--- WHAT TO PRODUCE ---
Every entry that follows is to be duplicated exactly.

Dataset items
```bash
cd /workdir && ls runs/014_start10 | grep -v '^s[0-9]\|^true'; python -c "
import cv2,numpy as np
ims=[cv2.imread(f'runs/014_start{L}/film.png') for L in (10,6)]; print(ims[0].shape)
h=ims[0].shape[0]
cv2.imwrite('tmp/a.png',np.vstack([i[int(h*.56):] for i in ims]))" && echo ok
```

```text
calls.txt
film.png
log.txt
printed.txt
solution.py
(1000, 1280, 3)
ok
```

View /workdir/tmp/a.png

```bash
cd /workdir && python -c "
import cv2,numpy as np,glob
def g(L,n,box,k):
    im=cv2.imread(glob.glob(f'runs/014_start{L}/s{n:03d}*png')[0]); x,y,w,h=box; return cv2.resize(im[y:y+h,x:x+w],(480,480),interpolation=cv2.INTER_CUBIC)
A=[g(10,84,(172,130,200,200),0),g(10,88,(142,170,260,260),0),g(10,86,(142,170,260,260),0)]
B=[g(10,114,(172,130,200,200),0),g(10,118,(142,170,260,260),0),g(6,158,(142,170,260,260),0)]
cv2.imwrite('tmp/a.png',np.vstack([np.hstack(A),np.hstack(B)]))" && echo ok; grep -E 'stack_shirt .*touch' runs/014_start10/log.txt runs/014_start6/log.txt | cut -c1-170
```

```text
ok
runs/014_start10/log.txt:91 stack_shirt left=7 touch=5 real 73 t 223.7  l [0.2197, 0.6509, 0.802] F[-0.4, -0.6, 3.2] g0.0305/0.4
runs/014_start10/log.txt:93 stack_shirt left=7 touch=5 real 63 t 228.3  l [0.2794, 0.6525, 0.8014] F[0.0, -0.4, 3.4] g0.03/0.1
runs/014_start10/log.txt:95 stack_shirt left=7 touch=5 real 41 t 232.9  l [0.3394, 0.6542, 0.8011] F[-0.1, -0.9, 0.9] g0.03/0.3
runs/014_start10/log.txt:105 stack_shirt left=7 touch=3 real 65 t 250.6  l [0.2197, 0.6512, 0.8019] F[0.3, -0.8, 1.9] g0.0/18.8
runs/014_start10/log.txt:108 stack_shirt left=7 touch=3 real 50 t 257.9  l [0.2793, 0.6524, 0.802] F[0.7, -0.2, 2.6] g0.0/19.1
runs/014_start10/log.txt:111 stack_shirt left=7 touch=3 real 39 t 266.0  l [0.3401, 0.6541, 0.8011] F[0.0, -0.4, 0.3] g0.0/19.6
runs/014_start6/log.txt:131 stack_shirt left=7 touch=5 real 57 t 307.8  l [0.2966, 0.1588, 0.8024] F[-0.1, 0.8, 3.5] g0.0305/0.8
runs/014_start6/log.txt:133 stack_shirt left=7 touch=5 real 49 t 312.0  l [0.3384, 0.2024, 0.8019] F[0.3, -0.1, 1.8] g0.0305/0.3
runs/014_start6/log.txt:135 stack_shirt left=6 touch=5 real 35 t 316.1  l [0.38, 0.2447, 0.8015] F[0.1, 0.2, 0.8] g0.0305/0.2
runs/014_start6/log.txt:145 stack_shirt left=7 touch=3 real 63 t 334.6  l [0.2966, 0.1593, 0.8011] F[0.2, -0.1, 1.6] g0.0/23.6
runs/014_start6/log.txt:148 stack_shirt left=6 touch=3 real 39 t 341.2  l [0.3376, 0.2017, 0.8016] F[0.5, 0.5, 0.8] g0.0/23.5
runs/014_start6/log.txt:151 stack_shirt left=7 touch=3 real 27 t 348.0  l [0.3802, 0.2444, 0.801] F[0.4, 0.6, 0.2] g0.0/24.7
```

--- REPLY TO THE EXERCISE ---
```bash
cd /workdir && ls runs/014_start10 | grep -v '^s[0-9]\|^true'; python -c "
import cv2,numpy as np
ims=[cv2.imread(f'runs/014_start{L}/film.png') for L in (10,6)]; print(ims[0].shape)
h=ims[0].shape[0]
cv2.imwrite('tmp/a.png',np.vstack([i[int(h*.56):] for i in ims]))" && echo ok
```

```text
calls.txt
film.png
log.txt
printed.txt
solution.py
(1000, 1280, 3)
ok
```

View /workdir/tmp/a.png

```bash
cd /workdir && python -c "
import cv2,numpy as np,glob
def g(L,n,box,k):
    im=cv2.imread(glob.glob(f'runs/014_start{L}/s{n:03d}*png')[0]); x,y,w,h=box; return cv2.resize(im[y:y+h,x:x+w],(480,480),interpolation=cv2.INTER_CUBIC)
A=[g(10,84,(172,130,200,200),0),g(10,88,(142,170,260,260),0),g(10,86,(142,170,260,260),0)]
B=[g(10,114,(172,130,200,200),0),g(10,118,(142,170,260,260),0),g(6,158,(142,170,260,260),0)]
cv2.imwrite('tmp/a.png',np.vstack([np.hstack(A),np.hstack(B)]))" && echo ok; grep -E 'stack_shirt .*touch' runs/014_start10/log.txt runs/014_start6/log.txt | cut -c1-170
```

```text
ok
runs/014_start10/log.txt:91 stack_shirt left=7 touch=5 real 73 t 223.7  l [0.2197, 0.6509, 0.802] F[-0.4, -0.6, 3.2] g0.0305/0.4
runs/014_start10/log.txt:93 stack_shirt left=7 touch=5 real 63 t 228.3  l [0.2794, 0.6525, 0.8014] F[0.0, -0.4, 3.4] g0.03/0.1
runs/014_start10/log.txt:95 stack_shirt left=7 touch=5 real 41 t 232.9  l [0.3394, 0.6542, 0.8011] F[-0.1, -0.9, 0.9] g0.03/0.3
runs/014_start10/log.txt:105 stack_shirt left=7 touch=3 real 65 t 250.6  l [0.2197, 0.6512, 0.8019] F[0.3, -0.8, 1.9] g0.0/18.8
runs/014_start10/log.txt:108 stack_shirt left=7 touch=3 real 50 t 257.9  l [0.2793, 0.6524, 0.802] F[0.7, -0.2, 2.6] g0.0/19.1
runs/014_start10/log.txt:111 stack_shirt left=7 touch=3 real 39 t 266.0  l [0.3401, 0.6541, 0.8011] F[0.0, -0.4, 0.3] g0.0/19.6
runs/014_start6/log.txt:131 stack_shirt left=7 touch=5 real 57 t 307.8  l [0.2966, 0.1588, 0.8024] F[-0.1, 0.8, 3.5] g0.0305/0.8
runs/014_start6/log.txt:133 stack_shirt left=7 touch=5 real 49 t 312.0  l [0.3384, 0.2024, 0.8019] F[0.3, -0.1, 1.8] g0.0305/0.3
runs/014_start6/log.txt:135 stack_shirt left=6 touch=5 real 35 t 316.1  l [0.38, 0.2447, 0.8015] F[0.1, 0.2, 0.8] g0.0305/0.2
runs/014_start6/log.txt:145 stack_shirt left=7 touch=3 real 63 t 334.6  l [0.2966, 0.1593, 0.8011] F[0.2, -0.1, 1.6] g0.0/23.6
runs/014_start6/log.txt:148 stack_shirt left=6 touch=3 real 39 t 341.2  l [0.3376, 0.2017, 0.8016] F[0.5, 0.5, 0.8] g0.0/23.5
runs/014_start6/log.txt:151 stack_shirt left=7 touch=3 real 27 t 348.0  l [0.3802, 0.2444, 0.801] F[0.4, 0.6, 0.2] g0.0/24.7
```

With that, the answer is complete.